Walmart's a Bit Late to Be Bashing The Nation's Internship Program
Ragging on media companies for not paying their interns is old hat these days, but The Nation has found an unlikely critic—Walmart.
Ragging on media companies for not paying their interns is nothing new these days, but The Nation has found an unlikely critic—in Walmart.
Back in June, the venerable progressive weekly posted an online petition calling on Walmart—the nation's largest employer by a tremendous margin—to give its workers a raise. (Employees, on average, receive $8.81 an hour, while Walmart reportedly raked in $17 billion last year.) Yesterday morning, Walmart's senior director of communications, Steven Restivo, finally fired back in an email that's been printed (or at least excerpted) on The Daily Beast. Restivo hits hard, pointing to The Nation's storied internship program as proof of hypocrisy:
The Nation—“America’s leading progressive print and online magazine”—recently encouraged its readers to sign an open letter demanding that Walmart increase wages to $12/hour and this article called our company one of the “biggest abusers of low-wage labor.”
In an ironic twist, ProPublica recently reported that starting this fall, “interns at the Nation Institute will be paid minimum wage for the first time in the history of the 30-year-old program.” As ProPublica noted, The Nation has been paying its full-time interns a weekly stipend of $150 per week—less than the current federal minimum wage rate of $7.25 per hour.
Factually, that's mostly true. The Nation has actually been paying interns $175 a week, according to its listing, plus an unlimited Metrocard (which would otherwise cost about $112 a month), and interns are compensated for any writing they do for the publication. Still, that's no living wage. And you need not look to the Walmart petition to sniff out hypocrisy. The Nation, among plenty of other left-leaning outlets, has itself run print articles and blog posts chronicling the class privilege and labor violations entailed in the internship economy. (Disclosure: I authored one such StudentNation post. The response was not entirely surprising.) Had Restivo authored this rebuttal in a timely fashion in June, he might even have brought mild embarrassment upon the magazine.
But, inexplicably, he waited until August. And as his own note mentions, The Nation took up the issue of unpaid internships just last week; after its spring interns wrote a letter to the editor asking the magazine to put its internship money where its mouth is, The Nation Institute resolved to pay interns minimum wage, effective this fall. (As Nation publicity director Caitlin Graf explained via email, that timeline is a bit oversimplified. The Nation Institute started fundraising as early as last fall to raise pay for interns; the letter just speeded things up.) Problem solved! Well, no—minimum wage is of course not much, and it doesn't take Alan Greenspan to notice that minimum wage is still less than Walmart employees' $8.81 an hour.
"The Nation makes a regular habit of ignoring some basic truths about Walmart," Restivo argued in a follow-up email to The Atlantic Wire. "Or entry-level associates are no different than those at other businesses. Many are just beginning their careers or looking to supplement other sources of income. And many stay with us and advance to greater responsibility."

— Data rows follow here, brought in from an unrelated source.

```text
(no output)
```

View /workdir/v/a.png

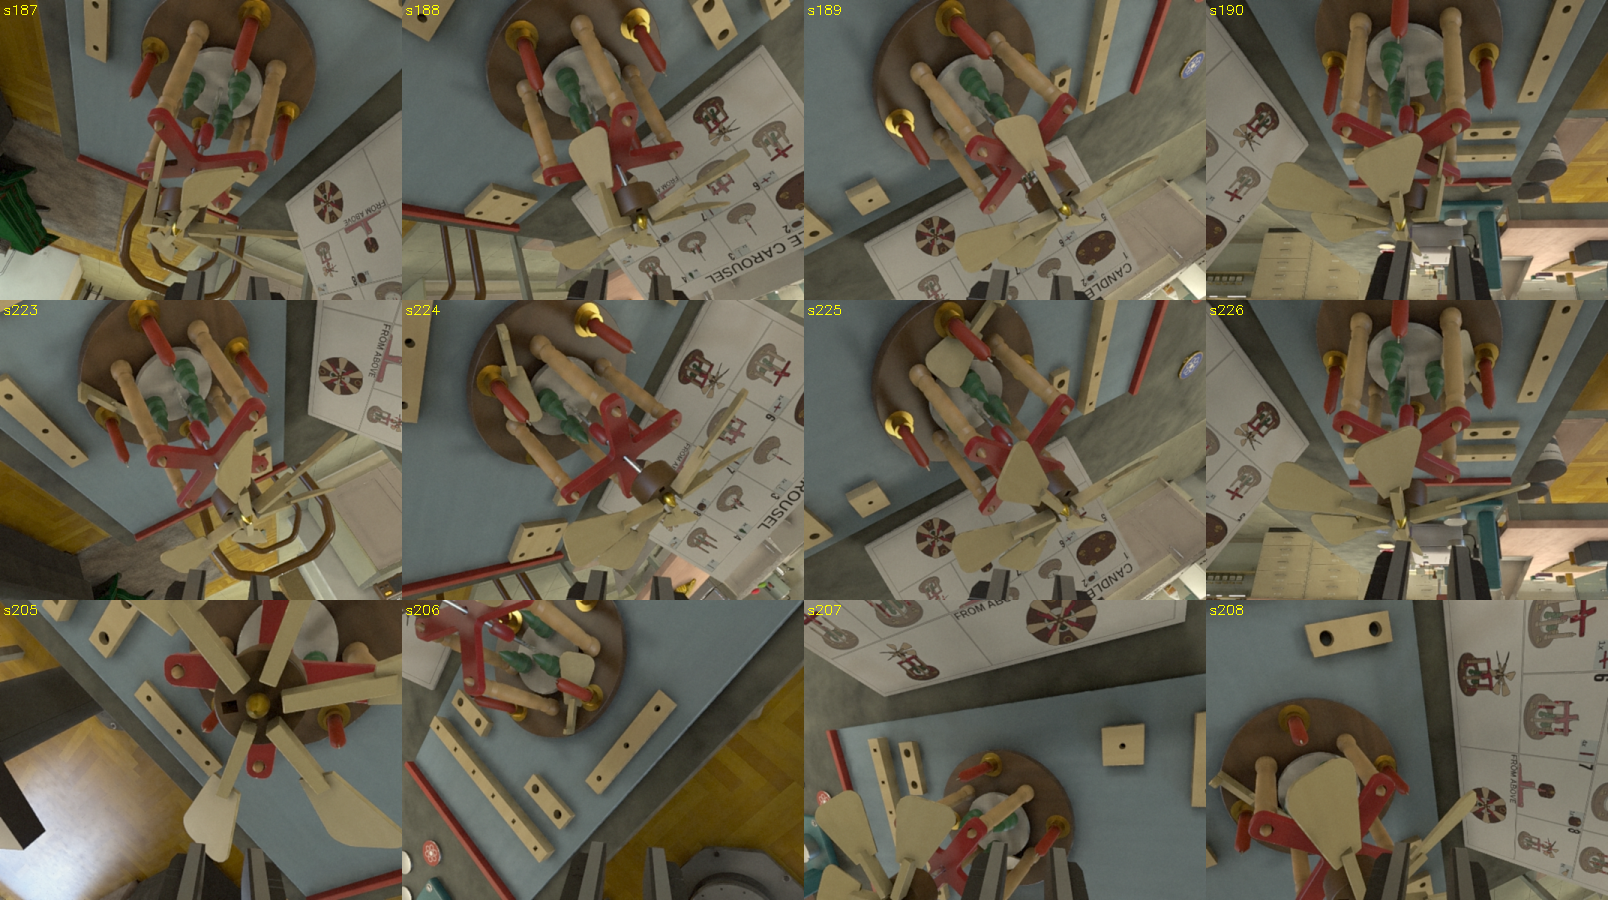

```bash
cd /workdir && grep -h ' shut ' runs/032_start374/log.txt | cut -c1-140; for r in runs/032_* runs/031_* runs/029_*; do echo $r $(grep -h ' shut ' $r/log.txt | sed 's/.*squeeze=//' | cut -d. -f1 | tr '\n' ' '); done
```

Nevertheless, The Nation's reasoned response to its interns' gripe displayed a pretty admirable willingness to own up to its hypocrisies and commit to correcting them. That's more than anyone can say of Walmart, which recently threatened to shut down a store in Washington, D.C., if a "living wage" bill were to pass. Meanwhile, Walmart has shifted the conversation well away from its own labor practices. More to the point, the comparison of a multi-billion dollar corporation whose labor practices are questionable to a fairly small nonprofit organization raising money to fund investigative journalism is willfully ridiculous. That's the argument The Nation pressed last night in its statement following the Walmart comment:
For a more apples-to-apples comparison: unlike at Walmart, the staff of The Nation is unionized, and our newest employees make almost double the New York City living wage calculation.
The Nation Institute continues to fundraise to make its internships available and accessible. In the meantime, don't be distracted: Walmart is eager to turn the focus away from their $17 billion in profits and unwillingness to use that largesse to help their employees thrive and raise their families. This is a cheap shot, but one that will not be able to stop the growing movement to push America's largest employer to pay enough for their employees to live on.
That's not to brush aside the issues posed by unpaid internships. They are real, and they are troublesome. Frankly, The Nation's $175-a-week stipend is better than the industry norm—which is nothing—and that's not a cause for celebration.
But given last week's news, Walmart is a little late to the party, and the company's motives in pressing the issue are nakedly self-serving. Moral purity in this debate isn't freedom from hypocrisy. It's owning up to your hypocrisies and working to improve the system.